Gesa Helms added a post to the album close/open.

[this is from two edited FB posts]

19 mins · 

Mysterious Skin (2004, dir. Gregg Araki) was entirely different to what i thought it was going to be: i thought it was going to be queer teenage angst and a bit of road kill (i obviously went with the upbeat film poster).
there is some incredible stuff contained in it, and in the narration of things. it is on the surface strictly chronological: the events are dated; there are two narrative voices, each clearly distinct from the other. 
i don’t quite know how: maybe my own events in front of the screen account for my utter disorientation (i started watching over dinner, then paused to talk with A, then resumed) but i had no clue that Neil and Brian were at the same event. i also did not realise how Brian came to sit in his house’s basement with a nosebleed. 
it was only when Brian went to meet the girl in a neighbouring town from TV who had more than 20 alien abductions, that i realised that maybe all alien abductions were trauma phantasmagorias of people being sexually abused. — in her case it was surely the father looming in the background.
the way the story splits apart from the event, or even how the event is disjointed already is incredible. it sets up two of the known and distinct responses to severe sexual trauma: one, where the abuse is enframed in a groomed relationships that marks the child as special, the story is told of an 8-year old boy who tells himself that he pursued the coach, was in love (sexually), and lost, after that summer, the biggest love of his life. we see in memory only his memories of joy, laughter and curiosity. it is only when Brian seeks out the boy from his dreams of alien abduction and the missing five hours that summer night that we see a photo of the minor league team of that year and a deeply deeply unhappy and withdrawn Neil, whom we hadn’t seen in his own memory narrations at all.
— the violence that enters Brian and Neil’s lives is entirely differently articulated: Neil becomes a prostitute from age 15 onwards in small town Kansas in the mid-1980s, the physical abuse he obtains by some of this punters doesn’t register until his friends point to the bruises on his body, genitals. For Brian it is nosebleeds and blackouts, a father ashamed of his weak son and a barely functioning self that makes it into early adulthood.
it is Neil’s friend Eric, left devastated by Neil’s departure to NYC, who then meets and befriends Brian. Eric found one night, when returning the pot Neil had offered (along with some VHS porn if he wanted to jerk off), the audio tapes the coach had made of Neil and him and understands. He also points to the baseball shoes that the aliens in Brian’s drawings wear. Brian has no clue but persists and insists, becomes slowly of this world, and then meets on Christmas Eve Neil. Neil takes him to the house, shows him places and begins to tell the story. it is no longer a story of infatuation of the event when the game was called off due to rain, Brian’s mother and father didn’t pick him up ,but instead the coach took him to his house with Neil. 

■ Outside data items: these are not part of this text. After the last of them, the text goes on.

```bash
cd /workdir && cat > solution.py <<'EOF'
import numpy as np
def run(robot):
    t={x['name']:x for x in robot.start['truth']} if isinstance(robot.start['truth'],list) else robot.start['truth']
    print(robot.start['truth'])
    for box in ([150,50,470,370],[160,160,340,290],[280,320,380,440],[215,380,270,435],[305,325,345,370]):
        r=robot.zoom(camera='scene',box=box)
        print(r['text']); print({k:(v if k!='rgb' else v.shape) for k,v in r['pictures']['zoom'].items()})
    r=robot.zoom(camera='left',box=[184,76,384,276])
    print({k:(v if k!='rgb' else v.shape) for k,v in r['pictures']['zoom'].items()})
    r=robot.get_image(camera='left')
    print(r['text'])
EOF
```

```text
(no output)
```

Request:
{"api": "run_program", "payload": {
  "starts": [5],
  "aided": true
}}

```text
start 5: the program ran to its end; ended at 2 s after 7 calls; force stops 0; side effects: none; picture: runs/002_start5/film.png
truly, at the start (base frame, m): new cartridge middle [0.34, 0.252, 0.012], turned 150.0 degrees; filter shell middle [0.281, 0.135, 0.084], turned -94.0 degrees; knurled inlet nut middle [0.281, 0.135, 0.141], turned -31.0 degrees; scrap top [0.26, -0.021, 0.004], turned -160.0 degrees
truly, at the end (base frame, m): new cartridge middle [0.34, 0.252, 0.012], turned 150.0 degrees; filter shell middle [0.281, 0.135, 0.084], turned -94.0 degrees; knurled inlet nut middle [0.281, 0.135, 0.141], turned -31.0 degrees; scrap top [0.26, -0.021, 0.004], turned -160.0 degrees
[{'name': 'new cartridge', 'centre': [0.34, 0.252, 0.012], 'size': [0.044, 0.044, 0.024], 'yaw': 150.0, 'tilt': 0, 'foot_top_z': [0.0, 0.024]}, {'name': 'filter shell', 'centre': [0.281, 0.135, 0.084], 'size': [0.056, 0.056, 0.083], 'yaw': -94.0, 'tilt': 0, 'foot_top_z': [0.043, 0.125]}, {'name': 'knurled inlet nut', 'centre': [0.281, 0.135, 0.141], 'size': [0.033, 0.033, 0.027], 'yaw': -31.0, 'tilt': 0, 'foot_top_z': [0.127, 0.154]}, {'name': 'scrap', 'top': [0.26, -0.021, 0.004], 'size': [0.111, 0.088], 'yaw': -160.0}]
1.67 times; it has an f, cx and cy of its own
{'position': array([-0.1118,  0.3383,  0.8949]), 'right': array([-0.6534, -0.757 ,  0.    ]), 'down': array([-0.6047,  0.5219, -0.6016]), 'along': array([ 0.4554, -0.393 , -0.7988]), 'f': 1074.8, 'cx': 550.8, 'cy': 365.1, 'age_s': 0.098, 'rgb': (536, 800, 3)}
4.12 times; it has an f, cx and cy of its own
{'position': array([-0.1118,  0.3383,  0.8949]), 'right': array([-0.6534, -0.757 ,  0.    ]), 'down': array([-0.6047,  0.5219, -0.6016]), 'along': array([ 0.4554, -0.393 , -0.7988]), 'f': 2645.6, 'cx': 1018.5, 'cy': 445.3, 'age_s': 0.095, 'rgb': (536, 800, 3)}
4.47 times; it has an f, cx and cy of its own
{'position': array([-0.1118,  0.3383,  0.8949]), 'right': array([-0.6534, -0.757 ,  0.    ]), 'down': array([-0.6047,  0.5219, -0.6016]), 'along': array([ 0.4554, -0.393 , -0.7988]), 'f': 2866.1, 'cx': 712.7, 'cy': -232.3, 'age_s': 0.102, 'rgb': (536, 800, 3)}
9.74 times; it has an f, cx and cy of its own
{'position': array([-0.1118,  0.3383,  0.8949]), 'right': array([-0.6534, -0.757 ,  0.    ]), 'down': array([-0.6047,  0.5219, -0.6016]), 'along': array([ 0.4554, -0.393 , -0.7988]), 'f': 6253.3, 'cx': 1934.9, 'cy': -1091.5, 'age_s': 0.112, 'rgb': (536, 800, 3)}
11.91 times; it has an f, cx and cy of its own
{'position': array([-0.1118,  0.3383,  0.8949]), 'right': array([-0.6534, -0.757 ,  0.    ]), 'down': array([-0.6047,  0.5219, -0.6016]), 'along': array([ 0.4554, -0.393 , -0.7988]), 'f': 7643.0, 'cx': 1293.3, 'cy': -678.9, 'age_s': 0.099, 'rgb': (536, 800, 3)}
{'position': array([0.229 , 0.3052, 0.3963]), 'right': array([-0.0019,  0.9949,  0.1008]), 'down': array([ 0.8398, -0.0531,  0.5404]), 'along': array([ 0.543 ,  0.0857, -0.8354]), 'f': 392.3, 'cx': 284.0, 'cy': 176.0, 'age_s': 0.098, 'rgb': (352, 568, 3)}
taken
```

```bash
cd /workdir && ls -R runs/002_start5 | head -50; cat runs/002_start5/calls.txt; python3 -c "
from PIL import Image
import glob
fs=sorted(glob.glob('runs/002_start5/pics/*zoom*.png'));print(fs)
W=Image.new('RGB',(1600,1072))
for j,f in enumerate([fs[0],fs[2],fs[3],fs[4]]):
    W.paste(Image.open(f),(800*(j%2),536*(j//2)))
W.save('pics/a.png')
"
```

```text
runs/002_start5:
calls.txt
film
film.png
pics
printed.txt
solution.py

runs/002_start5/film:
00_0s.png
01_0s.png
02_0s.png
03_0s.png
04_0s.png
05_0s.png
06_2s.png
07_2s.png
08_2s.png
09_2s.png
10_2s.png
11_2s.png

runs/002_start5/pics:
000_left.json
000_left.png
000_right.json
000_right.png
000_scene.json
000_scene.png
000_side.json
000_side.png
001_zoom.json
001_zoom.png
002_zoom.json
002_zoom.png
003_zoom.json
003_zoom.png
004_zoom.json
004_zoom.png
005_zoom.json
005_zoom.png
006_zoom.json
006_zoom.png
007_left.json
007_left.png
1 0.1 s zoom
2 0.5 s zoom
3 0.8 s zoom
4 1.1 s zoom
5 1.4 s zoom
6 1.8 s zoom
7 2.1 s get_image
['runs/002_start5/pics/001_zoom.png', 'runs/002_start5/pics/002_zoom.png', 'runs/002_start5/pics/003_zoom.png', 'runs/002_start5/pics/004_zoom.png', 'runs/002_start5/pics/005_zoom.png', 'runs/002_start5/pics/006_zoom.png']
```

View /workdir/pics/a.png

This is one of the most astoundingly told stories of childhood sexual abuse. It is in the splitting of event and narratives, of agency and of unknowing that is so incredibly well done.
As the two boys never meet until the last scene, the impact of that abuse on both unfolds along two distinct trajectories. 
How these are brought together and held in the final scene is incredible. For once the youtube comments are astounding. I am not sure I can watch the closing scene again but I want to watch the beginning again: how Gregg Araki allows the event to rupture narration, integrity of self for the two young boys and us watching.

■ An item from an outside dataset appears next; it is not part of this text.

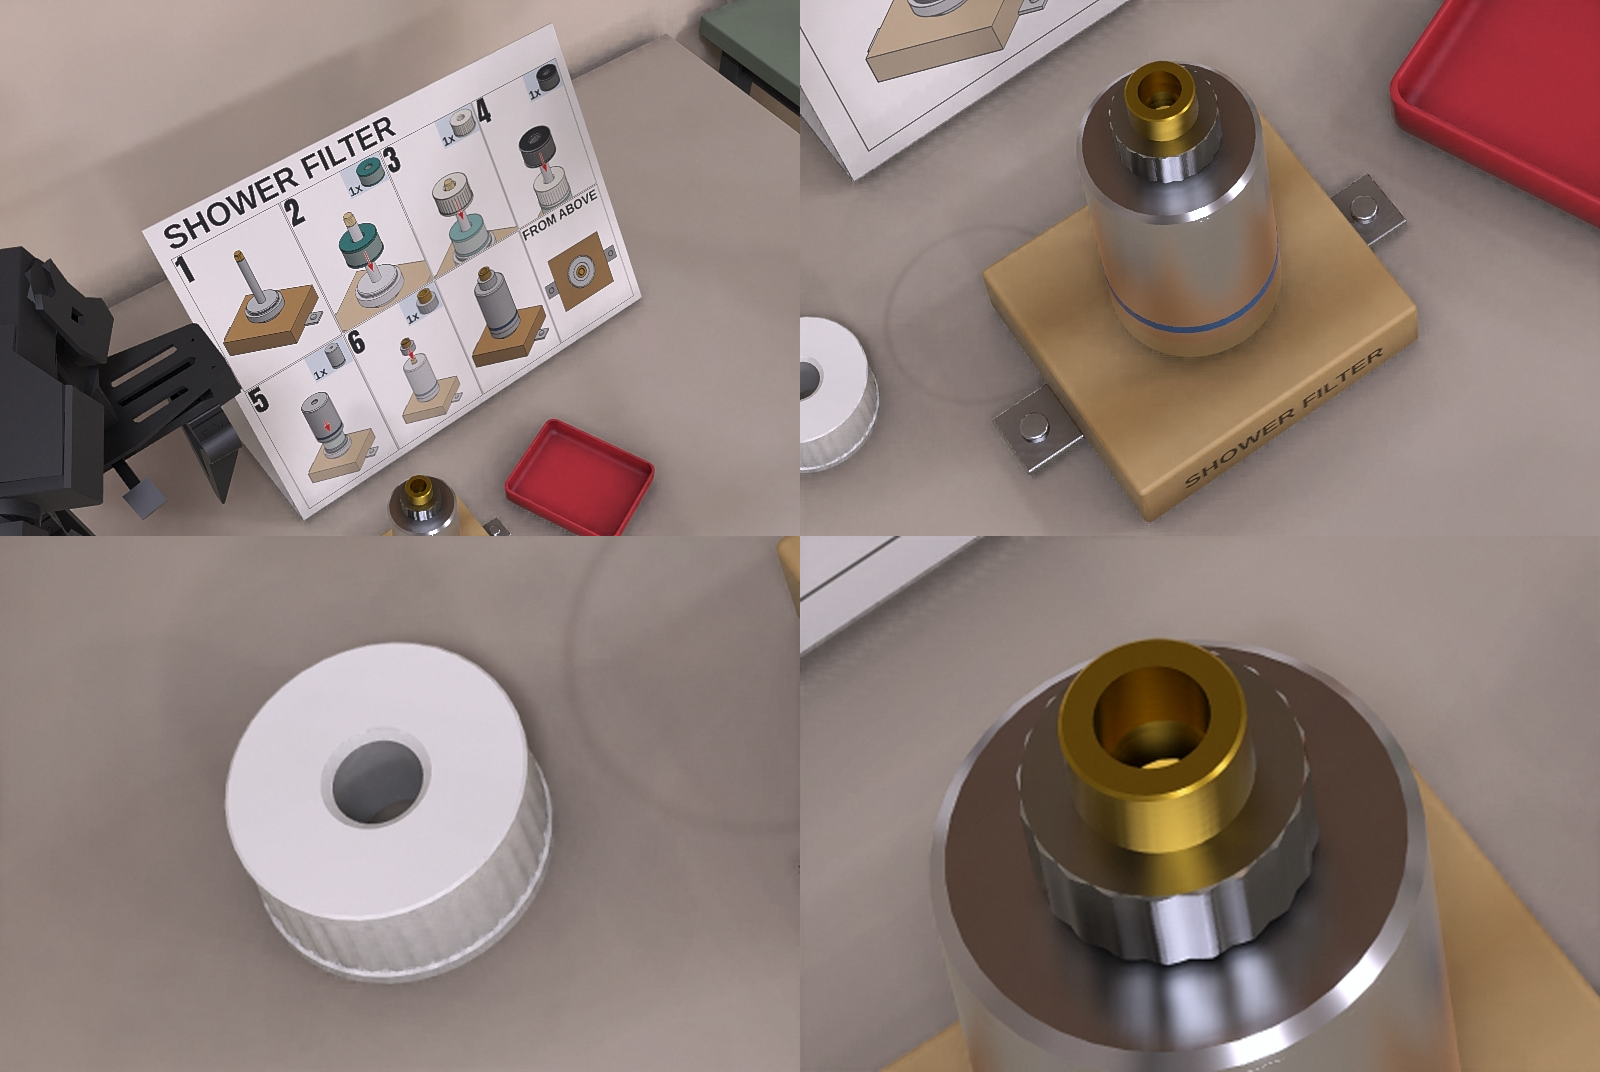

The film is incredible as to how dissociation works, how ruptures emerge in narrative and memory, how support structures move into place to facilitate living on, how the noise in the background is never quite right, how easy it is to miss the noise though as what else could there be. It is that which moves me in the film and which is wonderfully captured and retold, held, shown. 
I will never look at stories of alien abduction in quite the same light.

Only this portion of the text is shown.